The Covenant Design Group has offered up a new draft for a proposed Anglican Covenant - the St. Andrew's Draft. You can find the Anglican Communion Office news release here. The release, in turn, links to the rest of the draft, including the appendix, as well as to the first or Nassau Draft.
The St. Andrew's Draft is better than the Nassau Draft - in much the same way that being punched in the stomach is better than being punched in the testicles. The pain is a little less acute, but you still come away feeling violated.
The new draft does pay lip service to some of the objections that had been raised. It acknowledges that some people apart from bishops have a role in the governance of the church - mostly as a hypothetical construct. It doesn't assign all juridical authority to the Primate's Meeting - but the Primates Meeting would still have the authority to act against Provinces that actually exercised their autonomy.
There are those who believe that the concept of an Anglican Covenant is a good one - that an Anglican Covenant could be a means to define and refine our understanding of Anglican identity. I don't agree with those folk that such a thing is either necessary or helpful. But I will agree that, conceptually, an Anglican Covenant is not necessarily a destructive idea per se.
But neither the Nassau Draft nor the St. Andrew's Draft are about expressing our Anglican identity. This Covenant is about providing a club with which to beat "difficult" Provinces into submission. This Covenant is about overthrowing fundamental Anglican ideals and subjecting every Anglican Province to the governance of foreign prelates.
The St. Andrew's Draft even provides a clearly defined bureaucratic structure to enforce it's draconian vision for an Anglican Communion where freedom is abolished, grace abrogated and Calvinist legalism imposed on all and sundry.
This Covenant represents the triumph of law over grace. It overthrows Anglican identity. It abolishes the Gospel. It establishes for evermore a quasi-curial dictatorship. It destroys synodical government and replaces it with government by bullies (phoberistocracy?).
This isn't the first time that would-be Puritans have tried to establish international juridical structures to control the Communion. The first several Lambeth conferences shot down proposals for precisely these kinds of ecclesiastical kangaroo courts.

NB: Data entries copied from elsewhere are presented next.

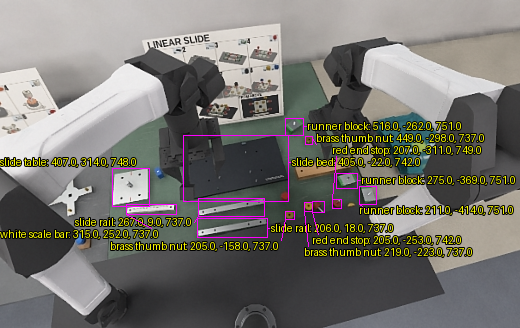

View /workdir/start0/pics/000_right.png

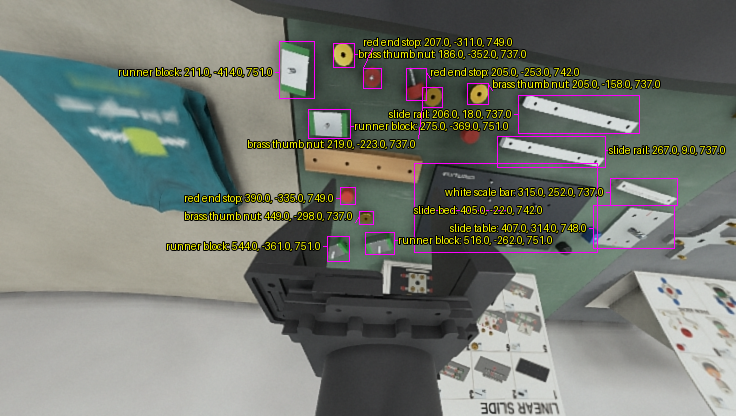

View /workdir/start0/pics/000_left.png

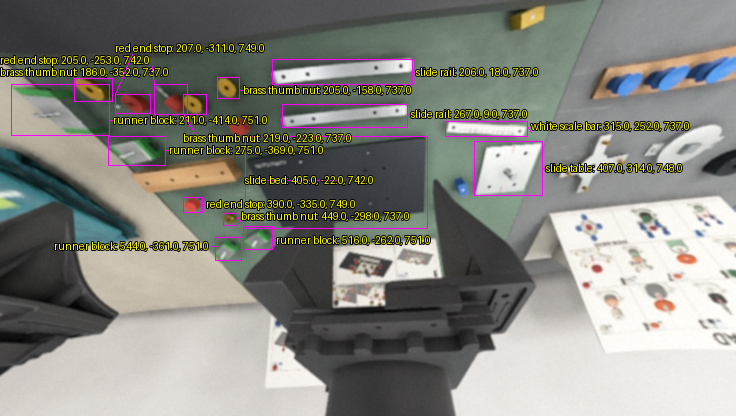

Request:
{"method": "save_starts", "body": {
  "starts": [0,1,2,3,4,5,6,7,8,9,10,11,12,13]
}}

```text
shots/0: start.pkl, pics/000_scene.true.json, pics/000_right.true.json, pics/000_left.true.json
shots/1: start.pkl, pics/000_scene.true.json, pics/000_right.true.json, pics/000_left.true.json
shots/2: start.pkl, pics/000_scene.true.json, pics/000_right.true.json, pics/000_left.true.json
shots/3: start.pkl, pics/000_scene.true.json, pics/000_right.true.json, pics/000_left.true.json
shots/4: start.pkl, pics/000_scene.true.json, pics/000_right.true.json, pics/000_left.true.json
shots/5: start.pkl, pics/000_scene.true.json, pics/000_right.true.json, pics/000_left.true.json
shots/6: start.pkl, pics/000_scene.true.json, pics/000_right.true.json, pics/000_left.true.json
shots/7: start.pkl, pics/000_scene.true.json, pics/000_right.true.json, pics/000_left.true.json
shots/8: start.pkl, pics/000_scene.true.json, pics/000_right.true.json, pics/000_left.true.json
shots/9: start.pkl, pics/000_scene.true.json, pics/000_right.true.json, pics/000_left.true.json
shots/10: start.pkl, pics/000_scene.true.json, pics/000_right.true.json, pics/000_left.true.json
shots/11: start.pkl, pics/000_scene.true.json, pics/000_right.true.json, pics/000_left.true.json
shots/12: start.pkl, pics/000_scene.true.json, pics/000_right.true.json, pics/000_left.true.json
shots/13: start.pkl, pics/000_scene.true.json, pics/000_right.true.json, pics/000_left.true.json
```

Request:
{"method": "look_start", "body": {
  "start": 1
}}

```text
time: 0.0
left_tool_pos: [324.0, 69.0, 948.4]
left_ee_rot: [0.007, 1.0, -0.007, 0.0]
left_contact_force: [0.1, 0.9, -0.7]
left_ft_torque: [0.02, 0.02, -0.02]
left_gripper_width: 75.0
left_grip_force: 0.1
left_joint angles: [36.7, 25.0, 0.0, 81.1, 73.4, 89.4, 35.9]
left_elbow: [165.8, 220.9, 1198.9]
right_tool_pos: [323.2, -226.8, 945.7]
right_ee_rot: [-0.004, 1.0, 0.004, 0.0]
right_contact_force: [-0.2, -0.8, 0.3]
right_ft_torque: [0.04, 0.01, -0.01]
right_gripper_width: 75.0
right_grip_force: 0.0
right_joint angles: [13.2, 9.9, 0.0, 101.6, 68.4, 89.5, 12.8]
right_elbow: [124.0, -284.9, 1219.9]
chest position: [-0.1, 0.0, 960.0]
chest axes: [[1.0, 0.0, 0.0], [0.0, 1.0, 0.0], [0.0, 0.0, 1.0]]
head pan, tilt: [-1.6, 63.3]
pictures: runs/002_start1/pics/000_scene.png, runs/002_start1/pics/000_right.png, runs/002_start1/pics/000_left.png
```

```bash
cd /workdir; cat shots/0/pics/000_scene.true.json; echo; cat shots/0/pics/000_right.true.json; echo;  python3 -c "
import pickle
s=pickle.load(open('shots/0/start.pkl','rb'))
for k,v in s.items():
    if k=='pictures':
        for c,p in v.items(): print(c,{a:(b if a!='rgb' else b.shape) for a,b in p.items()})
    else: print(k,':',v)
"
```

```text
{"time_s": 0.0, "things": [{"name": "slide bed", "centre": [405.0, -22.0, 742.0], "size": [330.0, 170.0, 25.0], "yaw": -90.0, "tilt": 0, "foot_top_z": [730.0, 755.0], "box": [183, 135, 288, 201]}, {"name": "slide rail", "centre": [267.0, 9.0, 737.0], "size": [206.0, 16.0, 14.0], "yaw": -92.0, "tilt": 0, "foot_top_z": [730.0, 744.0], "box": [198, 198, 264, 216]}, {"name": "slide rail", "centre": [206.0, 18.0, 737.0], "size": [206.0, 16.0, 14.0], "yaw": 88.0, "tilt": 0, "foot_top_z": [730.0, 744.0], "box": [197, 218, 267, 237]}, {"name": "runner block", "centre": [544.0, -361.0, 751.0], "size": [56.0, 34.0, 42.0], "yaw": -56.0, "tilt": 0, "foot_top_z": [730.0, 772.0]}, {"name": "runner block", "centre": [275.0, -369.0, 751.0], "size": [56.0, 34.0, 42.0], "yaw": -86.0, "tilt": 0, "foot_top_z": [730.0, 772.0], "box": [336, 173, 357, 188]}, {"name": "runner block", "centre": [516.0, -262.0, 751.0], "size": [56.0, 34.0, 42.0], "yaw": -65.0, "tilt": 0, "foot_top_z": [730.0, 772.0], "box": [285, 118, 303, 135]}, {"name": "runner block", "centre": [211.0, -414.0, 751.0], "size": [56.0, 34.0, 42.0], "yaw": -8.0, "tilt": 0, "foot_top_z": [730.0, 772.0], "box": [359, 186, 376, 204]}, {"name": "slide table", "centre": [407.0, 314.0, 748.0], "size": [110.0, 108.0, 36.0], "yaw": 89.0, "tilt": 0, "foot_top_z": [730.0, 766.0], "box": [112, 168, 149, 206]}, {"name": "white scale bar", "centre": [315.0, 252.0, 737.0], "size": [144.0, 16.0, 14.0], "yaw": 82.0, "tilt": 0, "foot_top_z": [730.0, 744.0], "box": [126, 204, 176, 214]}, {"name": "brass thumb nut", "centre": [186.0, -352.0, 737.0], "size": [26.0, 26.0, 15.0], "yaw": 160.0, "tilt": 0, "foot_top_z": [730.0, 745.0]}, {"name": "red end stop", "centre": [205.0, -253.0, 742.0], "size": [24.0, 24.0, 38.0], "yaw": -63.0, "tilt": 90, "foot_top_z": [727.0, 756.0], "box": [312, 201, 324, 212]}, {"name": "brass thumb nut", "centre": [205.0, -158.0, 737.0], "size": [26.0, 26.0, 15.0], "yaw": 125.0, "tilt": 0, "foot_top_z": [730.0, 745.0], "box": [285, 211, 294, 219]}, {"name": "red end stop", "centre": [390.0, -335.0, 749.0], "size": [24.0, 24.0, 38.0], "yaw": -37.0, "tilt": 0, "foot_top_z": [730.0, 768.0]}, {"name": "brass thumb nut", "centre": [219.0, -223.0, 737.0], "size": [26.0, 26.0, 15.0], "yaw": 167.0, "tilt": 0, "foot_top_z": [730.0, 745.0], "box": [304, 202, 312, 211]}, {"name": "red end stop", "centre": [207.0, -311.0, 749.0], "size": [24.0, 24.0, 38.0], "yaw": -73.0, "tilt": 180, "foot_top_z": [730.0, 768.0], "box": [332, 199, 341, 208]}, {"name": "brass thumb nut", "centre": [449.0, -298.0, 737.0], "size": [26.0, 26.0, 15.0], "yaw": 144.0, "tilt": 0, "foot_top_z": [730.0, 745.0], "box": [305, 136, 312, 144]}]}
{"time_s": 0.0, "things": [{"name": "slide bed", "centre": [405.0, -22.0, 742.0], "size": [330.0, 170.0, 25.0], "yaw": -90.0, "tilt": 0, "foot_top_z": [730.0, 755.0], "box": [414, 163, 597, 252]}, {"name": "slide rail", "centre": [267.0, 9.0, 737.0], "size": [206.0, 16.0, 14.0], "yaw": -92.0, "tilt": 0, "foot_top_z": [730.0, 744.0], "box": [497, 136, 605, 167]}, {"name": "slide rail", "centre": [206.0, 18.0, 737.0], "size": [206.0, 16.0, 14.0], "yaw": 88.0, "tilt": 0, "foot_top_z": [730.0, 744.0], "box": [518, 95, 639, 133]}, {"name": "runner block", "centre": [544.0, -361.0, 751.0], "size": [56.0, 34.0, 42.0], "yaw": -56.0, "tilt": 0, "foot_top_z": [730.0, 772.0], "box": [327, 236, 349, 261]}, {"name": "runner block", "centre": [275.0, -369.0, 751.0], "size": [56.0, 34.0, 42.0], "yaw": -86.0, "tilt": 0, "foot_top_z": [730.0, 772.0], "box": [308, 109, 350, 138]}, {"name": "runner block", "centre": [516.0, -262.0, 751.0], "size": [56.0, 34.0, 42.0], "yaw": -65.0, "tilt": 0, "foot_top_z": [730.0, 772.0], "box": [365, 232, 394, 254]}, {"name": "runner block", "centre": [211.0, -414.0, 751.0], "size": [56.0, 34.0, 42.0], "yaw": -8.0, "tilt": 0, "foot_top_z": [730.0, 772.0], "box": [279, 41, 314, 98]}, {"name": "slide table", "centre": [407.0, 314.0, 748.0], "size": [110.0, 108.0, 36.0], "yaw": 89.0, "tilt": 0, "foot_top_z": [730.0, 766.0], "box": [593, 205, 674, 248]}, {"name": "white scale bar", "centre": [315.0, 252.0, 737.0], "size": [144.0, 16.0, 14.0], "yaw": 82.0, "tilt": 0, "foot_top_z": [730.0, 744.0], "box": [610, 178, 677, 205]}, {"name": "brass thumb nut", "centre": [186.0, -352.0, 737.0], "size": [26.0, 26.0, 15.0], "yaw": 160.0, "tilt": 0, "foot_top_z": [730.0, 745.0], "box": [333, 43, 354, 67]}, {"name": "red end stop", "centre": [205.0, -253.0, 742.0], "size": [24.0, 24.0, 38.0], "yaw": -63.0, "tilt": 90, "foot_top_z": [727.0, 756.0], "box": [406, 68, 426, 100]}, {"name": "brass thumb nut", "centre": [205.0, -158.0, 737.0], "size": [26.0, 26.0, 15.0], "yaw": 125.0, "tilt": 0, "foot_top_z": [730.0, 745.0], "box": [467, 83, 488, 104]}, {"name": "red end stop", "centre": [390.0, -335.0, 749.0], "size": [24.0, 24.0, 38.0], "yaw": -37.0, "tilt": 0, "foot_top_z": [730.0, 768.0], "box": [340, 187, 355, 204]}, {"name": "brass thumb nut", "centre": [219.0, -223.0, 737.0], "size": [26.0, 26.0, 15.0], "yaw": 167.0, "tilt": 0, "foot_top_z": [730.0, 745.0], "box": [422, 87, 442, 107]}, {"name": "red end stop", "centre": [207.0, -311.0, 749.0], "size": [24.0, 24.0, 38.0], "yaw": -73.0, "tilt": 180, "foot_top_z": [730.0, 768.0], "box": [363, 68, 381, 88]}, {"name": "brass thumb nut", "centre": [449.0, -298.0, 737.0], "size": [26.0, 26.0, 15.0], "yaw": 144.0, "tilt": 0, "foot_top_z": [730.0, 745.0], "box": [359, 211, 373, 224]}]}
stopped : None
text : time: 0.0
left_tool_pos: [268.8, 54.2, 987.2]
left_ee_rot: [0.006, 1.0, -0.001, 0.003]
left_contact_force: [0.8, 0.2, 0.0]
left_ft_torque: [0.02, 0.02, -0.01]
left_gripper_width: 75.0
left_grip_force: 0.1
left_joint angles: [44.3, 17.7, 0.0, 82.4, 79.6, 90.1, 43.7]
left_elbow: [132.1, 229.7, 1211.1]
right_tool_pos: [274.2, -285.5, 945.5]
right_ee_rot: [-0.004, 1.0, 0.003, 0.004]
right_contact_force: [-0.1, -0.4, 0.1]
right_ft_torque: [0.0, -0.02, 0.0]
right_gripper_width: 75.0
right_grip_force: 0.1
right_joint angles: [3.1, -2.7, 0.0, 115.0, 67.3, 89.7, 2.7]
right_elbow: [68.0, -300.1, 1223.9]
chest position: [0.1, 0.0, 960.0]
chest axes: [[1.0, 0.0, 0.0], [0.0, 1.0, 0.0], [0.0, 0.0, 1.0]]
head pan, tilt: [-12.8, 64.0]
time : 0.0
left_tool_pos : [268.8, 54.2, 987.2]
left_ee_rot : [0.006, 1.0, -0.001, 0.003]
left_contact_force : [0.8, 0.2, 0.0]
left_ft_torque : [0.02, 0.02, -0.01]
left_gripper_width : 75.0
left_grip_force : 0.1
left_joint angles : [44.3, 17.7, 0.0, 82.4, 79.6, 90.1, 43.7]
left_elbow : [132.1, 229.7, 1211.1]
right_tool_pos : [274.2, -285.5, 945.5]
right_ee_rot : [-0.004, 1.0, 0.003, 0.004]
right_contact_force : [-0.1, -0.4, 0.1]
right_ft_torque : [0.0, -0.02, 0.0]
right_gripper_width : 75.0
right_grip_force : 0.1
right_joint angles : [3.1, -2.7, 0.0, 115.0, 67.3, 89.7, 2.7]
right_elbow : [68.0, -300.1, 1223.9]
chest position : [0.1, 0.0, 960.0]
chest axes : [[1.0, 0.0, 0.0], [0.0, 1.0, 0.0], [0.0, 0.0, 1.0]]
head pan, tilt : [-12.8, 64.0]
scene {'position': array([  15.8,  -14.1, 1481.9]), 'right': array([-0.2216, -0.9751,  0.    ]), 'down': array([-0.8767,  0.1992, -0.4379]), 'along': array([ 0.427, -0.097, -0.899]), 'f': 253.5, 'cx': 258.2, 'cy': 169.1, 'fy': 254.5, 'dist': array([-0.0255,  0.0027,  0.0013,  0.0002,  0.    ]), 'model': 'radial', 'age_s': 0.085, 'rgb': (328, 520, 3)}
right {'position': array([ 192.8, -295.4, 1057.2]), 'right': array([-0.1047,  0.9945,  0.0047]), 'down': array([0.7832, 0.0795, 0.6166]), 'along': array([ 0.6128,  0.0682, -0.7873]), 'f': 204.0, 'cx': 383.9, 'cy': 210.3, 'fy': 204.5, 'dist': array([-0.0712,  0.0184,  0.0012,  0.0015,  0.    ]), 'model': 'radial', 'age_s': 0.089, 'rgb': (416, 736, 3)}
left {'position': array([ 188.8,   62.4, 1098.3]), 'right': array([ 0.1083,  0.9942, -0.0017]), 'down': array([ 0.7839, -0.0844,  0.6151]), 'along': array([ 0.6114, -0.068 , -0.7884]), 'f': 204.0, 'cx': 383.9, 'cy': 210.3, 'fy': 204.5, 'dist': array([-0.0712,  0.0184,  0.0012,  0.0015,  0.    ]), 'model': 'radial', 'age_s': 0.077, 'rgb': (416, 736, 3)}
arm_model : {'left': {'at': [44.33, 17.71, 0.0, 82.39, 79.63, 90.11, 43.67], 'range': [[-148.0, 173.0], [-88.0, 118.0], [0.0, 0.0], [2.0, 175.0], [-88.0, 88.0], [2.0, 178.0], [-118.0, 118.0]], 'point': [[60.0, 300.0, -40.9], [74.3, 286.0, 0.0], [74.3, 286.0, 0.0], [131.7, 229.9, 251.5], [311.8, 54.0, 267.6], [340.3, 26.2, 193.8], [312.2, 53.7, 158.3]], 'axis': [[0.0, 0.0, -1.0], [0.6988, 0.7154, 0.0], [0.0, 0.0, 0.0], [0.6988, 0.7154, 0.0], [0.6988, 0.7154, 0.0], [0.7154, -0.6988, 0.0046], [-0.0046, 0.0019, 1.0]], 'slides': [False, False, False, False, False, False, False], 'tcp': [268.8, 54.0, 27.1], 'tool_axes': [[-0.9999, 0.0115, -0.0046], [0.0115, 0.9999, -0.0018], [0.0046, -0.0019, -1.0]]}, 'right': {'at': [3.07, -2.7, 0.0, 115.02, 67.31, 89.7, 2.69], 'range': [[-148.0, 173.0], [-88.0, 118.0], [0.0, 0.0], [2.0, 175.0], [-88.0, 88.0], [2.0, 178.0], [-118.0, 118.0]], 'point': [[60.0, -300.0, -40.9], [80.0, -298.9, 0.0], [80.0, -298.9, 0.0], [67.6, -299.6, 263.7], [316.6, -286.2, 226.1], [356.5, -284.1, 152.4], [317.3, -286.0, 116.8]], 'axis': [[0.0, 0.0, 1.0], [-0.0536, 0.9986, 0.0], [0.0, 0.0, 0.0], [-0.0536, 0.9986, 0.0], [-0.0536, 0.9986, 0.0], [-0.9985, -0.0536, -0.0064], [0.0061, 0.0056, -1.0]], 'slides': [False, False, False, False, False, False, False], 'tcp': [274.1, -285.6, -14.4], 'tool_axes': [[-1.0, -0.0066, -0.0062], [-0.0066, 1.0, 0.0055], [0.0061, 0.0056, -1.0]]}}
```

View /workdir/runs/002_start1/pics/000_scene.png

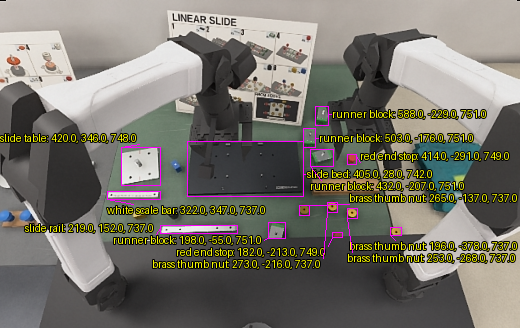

I have never been a supporter of this Anglican Covenant nonsense. If we can meet together, no Covenant is required. If we cannot meet, no Covenant will suffice. Even the best designed Covenant would be unhelpful at least and irrelevant at best.
But this is not a well designed Covenant. It is a recipe for power-mad schemers to destroy the very essence of Anglican polity while imposing a legalistic and intolerant authoritarianism.
There is a Canadian joke that our country was intended to have British government, French cuisine and American know-how. Instead we got French government, American cuisine and British know-how.
Anglicanism, historically, has been the via media between the extremes of Rome and Geneva - taking the best of each.
In the St. Andrew's draft, we have opted instead the worst.
as i read it, no authority at all is given to the primates meeting to act against anyone. all they can do is complain to the ABC, who will, with two assessors, decide whether more should be done, and the more is under the supervision not of the complaining primates but of the ACC.
and, for the first time, our primate gets to complain too, which if she does so, will be salutary.
I'm not fond of implied reliance on the 1662 BCP and 39 Articles to guide the faith of the Church, and I have some questions about the disciplinary language, but I favor the balance for giving some reasonable definition to what it is to be Anglican in a world-wide communion.
I have some serious reservations as well about the whole process and what it is intended to accomplish. But maybe it will end up being like a Canadian Royal Commission... a lot of fuss which produces a long document which no one reads and which changes nothing :-)
We should be so lucky.
From what I understand, our Faith Worship and Ministry group has just finished meeting to discuss the Covenant. I haven't seen anything in print yet, but I will be keeping an eye open to see what they recommend.
I think the idea (per se) of a covenant is a good start; covenants in themselves should speak to relationships (grace?) rather than law. The tricky part comes when there are elements in the covenant which are binding.
In my preliminary thoughts I consider the idea of the marriage covenant, which has as its primary focus the relationship of love, but is not without its binding elements.
This will be a very difficult path for us all.